A simple vista Milei pareciera solo un personaje estrafalario (armado de una motosierra), gritando como alienado; pero no nos engañemos, atrás de sus desplantes, está el gran capital que clama por sus fueros. No es casual que, luego de las elecciones, las acciones de empresas argentinas en Wall Street se fueran al alza; tampoco lo es que el magnate Donald Trump expresara su inmediata y entusiasta felicitación y declarara “sentirse muy orgulloso de Milei” (igual que de López Obrador). En fin, Jair Bolsonaro será invitado de honor a la ceremonia de investidura.
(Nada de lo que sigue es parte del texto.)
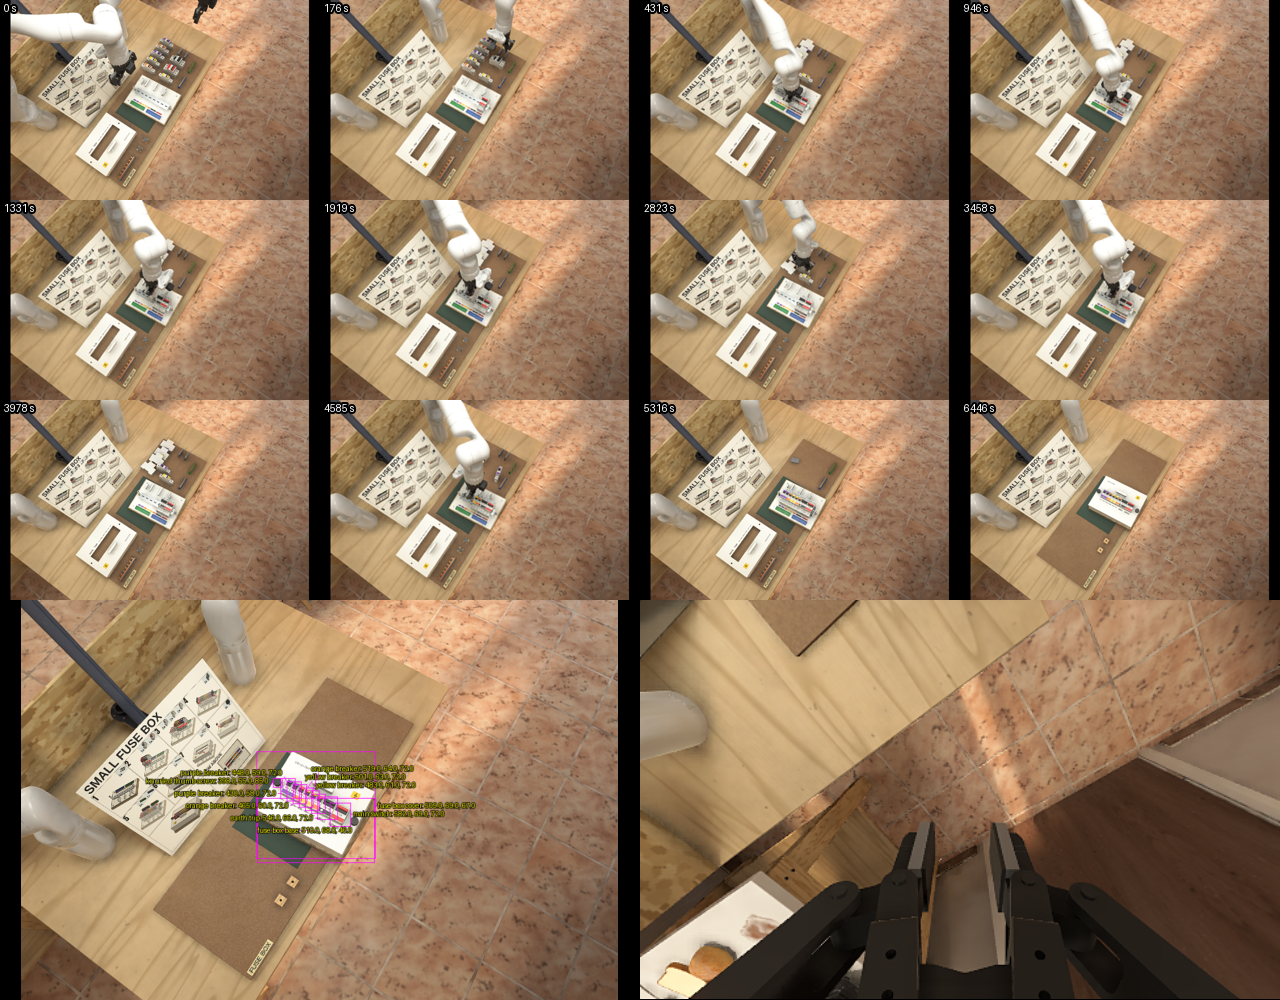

Milei se hace llamar “libertario” y “anarcocapitalista”; pero cualquier cosa que eso signifique para él, en buen castellano es el individualismo capitalista que reclama para sí el poder total frente al Estado, al que considera enemigo. “Todo lo que pueda estar en las manos del sector privado, dijo Milei, va a estar en manos del sector privado”, incluyendo la petrolera paraestatal YPF; ofreció también la total desregulación económica (suprimir toda restricción institucional a la acumulación del capital); también la dolarización de la economía y la eliminación del Banco Central, con lo que la política monetaria será establecida abiertamente desde Washington. En fin, afirma en sus desplantes que el cambio climático es “un invento de los comunistas” que no merece atención.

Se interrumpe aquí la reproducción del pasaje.